In these letters he becomes lyrical:
I believe that in Vienna, when the dragging wind is not cutting through you, you can sense the spring. Cities often feel things in anticipation, a paleness in the light, an unexpected softness in the shadows, a gleam in the windows – a slight feeling of embarrassment of being a city . . . in my own experience only Paris and (in a naïve way) Moscow absorb the whole nature of the spring into them as if they were a landscape . . .
And then he signs off: ‘Farewell to you for now: I deeply appreciated the warmth and friendship of your letter. May you keep well! Your true friend RM Rilke.’
Just think what it must have been like to get that letter from him. Imagine seeing his slightly right-sloping and looping handwriting on the envelope from Switzerland as the post is brought into the breakfast-room in the Palais, your father at one end opening the beige book-catalogues from Berlin, your mother at the other with the feuilleton, your brother and sister arguing quietly. Imagine slitting open the envelope and finding that Rilke has sent you one of his ‘Sonnets to Orpheus’ and a transcription of a poem of Valéry. ‘It is like a fairytale. I cannot believe it belongs to me,’ she writes back that night from her desk pushed up against the window looking onto the Ring.

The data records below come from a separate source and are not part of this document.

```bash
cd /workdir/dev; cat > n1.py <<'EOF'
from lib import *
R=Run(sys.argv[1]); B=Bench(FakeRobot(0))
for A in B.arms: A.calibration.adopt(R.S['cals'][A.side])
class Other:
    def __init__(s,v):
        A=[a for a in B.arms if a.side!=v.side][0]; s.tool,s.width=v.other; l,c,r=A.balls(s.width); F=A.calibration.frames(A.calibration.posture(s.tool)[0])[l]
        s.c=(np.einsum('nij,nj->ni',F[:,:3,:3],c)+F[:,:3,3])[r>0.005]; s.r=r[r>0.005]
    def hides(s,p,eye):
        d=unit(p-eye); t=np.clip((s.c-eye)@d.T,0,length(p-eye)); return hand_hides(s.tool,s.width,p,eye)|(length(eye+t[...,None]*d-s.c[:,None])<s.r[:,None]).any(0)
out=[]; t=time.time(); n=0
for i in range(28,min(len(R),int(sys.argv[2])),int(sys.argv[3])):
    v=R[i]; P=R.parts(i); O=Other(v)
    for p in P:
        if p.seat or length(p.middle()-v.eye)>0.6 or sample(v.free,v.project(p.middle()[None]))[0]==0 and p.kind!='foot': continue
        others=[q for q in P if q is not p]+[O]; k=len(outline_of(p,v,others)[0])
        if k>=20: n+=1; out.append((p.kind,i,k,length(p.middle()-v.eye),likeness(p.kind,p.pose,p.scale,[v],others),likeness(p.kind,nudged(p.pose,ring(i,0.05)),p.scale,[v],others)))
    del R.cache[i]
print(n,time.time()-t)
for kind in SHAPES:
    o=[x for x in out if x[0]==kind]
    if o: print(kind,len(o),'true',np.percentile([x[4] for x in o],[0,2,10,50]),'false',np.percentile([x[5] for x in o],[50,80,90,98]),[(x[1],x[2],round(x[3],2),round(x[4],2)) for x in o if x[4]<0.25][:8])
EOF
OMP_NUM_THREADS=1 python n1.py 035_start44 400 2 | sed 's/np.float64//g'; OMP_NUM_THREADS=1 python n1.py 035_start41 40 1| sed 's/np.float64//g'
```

They planned to meet. ‘Let it not be a short hour, but a real moment of time,’ he writes, but they were unable to meet each other in Vienna, and then Elisabeth got the time wrong for their meeting in Paris and had to leave before he arrived. I find their telegrams. Rilke at the Hôtel Lorius in Montreux, 11H 15 to Mademoiselle Elisabeth Ephrussi, 3 rue Rabelais Paris (Réponse Payee), and her response forty minutes later and his the next morning.
Then he was ill and couldn’t travel, and there is a hiatus while Rilke is in the sanatorium where they are trying to treat him; then a final letter a fortnight before his death. And later a package from Rilke’s widow in Switzerland returning Elisabeth’s letters to him, reuniting the correspondence into one envelope, carefully marked and carefully put away in one drawer and then another over Elisabeth’s long life.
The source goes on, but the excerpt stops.